En la resaca de este reciente debate de investidura, que en realidad no ha merecido tal nombre, he encontrado solo juicios que aludían principalmente a la eficacia de los actores de uno y otro signo. La eficacia, por ejemplo del silencio de Pedro Sánchez —que le ha hecho un Feijóo a Feijóo— y su sustitución por el polémico muñidor de la antológica frase “de ganador a ganador”. O la eficacia de Alberto Núñez Feijóo —su victoria— no para postularse como presidente del Gobierno, meta que a priori se sabía imposible, sino para afirmarse como líder de su partido y de una posible oposición a Pedro Sánchez.
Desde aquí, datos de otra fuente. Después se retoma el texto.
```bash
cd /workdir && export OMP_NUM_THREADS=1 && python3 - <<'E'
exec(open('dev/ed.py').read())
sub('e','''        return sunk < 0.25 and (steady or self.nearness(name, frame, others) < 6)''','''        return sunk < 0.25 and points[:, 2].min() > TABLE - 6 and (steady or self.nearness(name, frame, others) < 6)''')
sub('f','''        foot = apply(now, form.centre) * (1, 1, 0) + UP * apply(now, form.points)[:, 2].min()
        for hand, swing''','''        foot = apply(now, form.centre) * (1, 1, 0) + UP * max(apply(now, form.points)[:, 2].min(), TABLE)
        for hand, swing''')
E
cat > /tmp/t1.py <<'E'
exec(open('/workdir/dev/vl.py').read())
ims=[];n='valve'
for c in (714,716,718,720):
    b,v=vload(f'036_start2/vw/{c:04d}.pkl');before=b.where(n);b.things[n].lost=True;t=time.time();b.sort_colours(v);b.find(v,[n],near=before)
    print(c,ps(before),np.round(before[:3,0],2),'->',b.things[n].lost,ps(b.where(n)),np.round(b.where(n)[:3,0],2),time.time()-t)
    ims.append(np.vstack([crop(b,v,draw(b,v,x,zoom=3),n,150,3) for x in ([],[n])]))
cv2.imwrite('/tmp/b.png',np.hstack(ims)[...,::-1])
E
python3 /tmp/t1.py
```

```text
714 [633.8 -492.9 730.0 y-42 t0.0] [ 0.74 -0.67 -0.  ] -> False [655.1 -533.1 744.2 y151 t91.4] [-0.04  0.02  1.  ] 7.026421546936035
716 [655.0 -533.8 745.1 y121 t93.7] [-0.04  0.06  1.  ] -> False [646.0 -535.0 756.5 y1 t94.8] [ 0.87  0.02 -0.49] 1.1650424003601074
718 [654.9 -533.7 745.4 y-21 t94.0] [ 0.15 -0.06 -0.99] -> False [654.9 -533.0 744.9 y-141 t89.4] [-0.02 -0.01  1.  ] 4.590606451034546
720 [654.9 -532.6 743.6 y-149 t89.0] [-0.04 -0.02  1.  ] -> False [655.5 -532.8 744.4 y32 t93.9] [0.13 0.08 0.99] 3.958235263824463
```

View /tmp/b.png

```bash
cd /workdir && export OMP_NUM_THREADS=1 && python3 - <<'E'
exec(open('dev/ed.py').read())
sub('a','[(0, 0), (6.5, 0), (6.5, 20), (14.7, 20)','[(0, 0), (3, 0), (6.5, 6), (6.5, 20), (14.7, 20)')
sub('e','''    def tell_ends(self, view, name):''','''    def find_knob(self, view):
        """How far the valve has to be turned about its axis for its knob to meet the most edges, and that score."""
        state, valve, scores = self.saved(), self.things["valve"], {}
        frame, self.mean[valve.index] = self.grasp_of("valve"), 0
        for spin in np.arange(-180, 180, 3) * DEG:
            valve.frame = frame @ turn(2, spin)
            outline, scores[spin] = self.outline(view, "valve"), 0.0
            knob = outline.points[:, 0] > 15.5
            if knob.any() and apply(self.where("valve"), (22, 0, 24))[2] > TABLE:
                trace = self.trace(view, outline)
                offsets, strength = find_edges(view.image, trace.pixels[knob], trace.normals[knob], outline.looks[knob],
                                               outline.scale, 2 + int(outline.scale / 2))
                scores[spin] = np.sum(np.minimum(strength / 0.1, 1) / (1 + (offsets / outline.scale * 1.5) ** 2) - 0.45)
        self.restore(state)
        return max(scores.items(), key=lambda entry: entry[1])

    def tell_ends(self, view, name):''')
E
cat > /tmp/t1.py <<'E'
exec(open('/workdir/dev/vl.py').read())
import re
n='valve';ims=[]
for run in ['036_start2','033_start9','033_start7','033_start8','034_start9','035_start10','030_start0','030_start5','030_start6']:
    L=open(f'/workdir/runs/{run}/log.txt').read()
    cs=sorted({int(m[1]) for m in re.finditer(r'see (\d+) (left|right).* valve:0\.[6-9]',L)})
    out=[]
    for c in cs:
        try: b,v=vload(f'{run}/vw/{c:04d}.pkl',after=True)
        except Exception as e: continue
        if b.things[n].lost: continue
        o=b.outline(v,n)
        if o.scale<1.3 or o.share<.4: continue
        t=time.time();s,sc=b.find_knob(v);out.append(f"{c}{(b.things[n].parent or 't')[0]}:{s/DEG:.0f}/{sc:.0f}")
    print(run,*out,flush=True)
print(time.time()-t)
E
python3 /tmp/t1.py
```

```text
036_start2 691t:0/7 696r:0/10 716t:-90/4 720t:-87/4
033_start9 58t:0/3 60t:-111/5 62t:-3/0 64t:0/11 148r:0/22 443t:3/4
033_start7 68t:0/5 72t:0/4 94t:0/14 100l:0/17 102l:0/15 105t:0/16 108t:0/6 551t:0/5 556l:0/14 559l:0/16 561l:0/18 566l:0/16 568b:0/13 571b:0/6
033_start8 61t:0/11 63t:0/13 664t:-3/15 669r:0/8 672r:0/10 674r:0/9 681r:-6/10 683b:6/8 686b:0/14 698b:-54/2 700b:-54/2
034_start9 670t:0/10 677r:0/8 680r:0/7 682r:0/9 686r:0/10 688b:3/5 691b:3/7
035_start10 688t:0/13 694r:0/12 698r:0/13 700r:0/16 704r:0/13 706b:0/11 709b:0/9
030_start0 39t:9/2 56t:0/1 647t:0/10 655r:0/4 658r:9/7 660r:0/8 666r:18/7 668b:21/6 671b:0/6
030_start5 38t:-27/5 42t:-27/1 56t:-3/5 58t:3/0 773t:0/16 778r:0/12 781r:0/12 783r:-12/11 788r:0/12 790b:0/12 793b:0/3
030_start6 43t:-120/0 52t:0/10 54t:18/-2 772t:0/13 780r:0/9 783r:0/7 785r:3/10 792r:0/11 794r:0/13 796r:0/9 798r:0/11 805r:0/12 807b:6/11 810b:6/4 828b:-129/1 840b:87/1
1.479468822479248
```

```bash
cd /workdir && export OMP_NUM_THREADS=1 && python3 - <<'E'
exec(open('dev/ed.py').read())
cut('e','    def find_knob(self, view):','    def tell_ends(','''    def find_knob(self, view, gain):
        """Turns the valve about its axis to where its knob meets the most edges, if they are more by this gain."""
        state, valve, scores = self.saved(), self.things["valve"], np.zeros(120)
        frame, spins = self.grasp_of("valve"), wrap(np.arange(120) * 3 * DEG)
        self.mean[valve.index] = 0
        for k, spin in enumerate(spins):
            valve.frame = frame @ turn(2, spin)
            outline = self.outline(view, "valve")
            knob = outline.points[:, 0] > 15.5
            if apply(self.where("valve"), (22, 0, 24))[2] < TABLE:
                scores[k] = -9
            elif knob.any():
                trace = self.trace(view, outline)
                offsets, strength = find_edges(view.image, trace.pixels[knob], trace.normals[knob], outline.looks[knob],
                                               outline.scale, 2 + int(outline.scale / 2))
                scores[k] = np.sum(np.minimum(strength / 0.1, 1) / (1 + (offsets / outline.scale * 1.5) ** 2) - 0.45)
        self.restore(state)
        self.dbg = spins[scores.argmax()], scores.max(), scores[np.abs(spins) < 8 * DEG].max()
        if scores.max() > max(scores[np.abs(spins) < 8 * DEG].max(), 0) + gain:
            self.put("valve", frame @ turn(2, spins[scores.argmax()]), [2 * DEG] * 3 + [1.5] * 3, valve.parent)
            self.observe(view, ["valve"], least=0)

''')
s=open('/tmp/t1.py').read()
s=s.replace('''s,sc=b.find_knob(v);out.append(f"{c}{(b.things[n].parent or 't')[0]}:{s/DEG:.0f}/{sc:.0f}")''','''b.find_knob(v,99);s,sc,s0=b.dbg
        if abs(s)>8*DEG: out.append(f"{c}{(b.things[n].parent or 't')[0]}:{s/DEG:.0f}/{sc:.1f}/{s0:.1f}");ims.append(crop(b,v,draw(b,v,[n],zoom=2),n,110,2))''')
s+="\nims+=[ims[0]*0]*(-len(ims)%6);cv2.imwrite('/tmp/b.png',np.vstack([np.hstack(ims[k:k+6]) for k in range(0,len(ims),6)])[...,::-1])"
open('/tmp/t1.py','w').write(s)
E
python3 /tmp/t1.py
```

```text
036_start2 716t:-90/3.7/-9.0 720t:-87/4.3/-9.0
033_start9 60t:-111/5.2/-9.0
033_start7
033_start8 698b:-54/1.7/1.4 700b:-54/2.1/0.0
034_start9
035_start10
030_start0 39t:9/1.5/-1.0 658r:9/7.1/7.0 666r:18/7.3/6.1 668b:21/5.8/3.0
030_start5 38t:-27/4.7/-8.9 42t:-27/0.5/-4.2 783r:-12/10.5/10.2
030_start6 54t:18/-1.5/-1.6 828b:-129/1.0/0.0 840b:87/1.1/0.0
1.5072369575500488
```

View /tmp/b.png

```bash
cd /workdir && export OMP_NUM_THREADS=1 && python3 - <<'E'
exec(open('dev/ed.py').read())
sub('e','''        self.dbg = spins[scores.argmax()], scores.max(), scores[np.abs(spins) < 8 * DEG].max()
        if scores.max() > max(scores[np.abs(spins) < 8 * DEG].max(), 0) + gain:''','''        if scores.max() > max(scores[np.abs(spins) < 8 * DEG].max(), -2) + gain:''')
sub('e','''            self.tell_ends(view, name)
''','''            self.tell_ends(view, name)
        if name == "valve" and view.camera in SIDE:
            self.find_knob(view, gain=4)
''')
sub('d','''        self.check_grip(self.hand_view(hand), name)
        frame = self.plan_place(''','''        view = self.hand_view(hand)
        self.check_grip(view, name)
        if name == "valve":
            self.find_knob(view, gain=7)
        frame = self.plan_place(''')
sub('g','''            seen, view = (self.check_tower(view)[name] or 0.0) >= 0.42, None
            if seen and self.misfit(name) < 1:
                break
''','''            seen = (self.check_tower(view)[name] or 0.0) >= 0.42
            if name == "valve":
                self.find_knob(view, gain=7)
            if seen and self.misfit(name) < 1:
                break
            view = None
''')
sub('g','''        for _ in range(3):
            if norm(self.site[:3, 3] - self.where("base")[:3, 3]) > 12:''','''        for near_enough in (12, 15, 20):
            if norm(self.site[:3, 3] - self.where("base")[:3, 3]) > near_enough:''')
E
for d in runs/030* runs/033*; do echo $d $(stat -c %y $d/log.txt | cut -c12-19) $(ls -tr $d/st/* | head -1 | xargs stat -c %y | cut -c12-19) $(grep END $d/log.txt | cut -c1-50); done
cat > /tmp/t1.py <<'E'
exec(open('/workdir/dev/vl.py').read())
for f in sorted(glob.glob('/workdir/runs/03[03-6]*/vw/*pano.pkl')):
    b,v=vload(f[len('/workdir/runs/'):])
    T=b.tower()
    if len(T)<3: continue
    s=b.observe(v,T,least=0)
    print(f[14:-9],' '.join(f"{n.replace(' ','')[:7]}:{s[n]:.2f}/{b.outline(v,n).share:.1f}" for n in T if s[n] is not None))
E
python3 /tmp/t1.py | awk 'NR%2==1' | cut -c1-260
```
La eficacia.
El problema radica en que, en lugar de consolidarse como lugar del alto debate político —esto es, confrontación de argumentos—, el Parlamento se ha convertido en teatro de representación de cara a un público externo —ciudadanos y ¡ay! periodistas— que ya solo espera gestos contundentes para otorgar su aprobación y adhesión o su rechazo. Visceralmente, sin argumentos.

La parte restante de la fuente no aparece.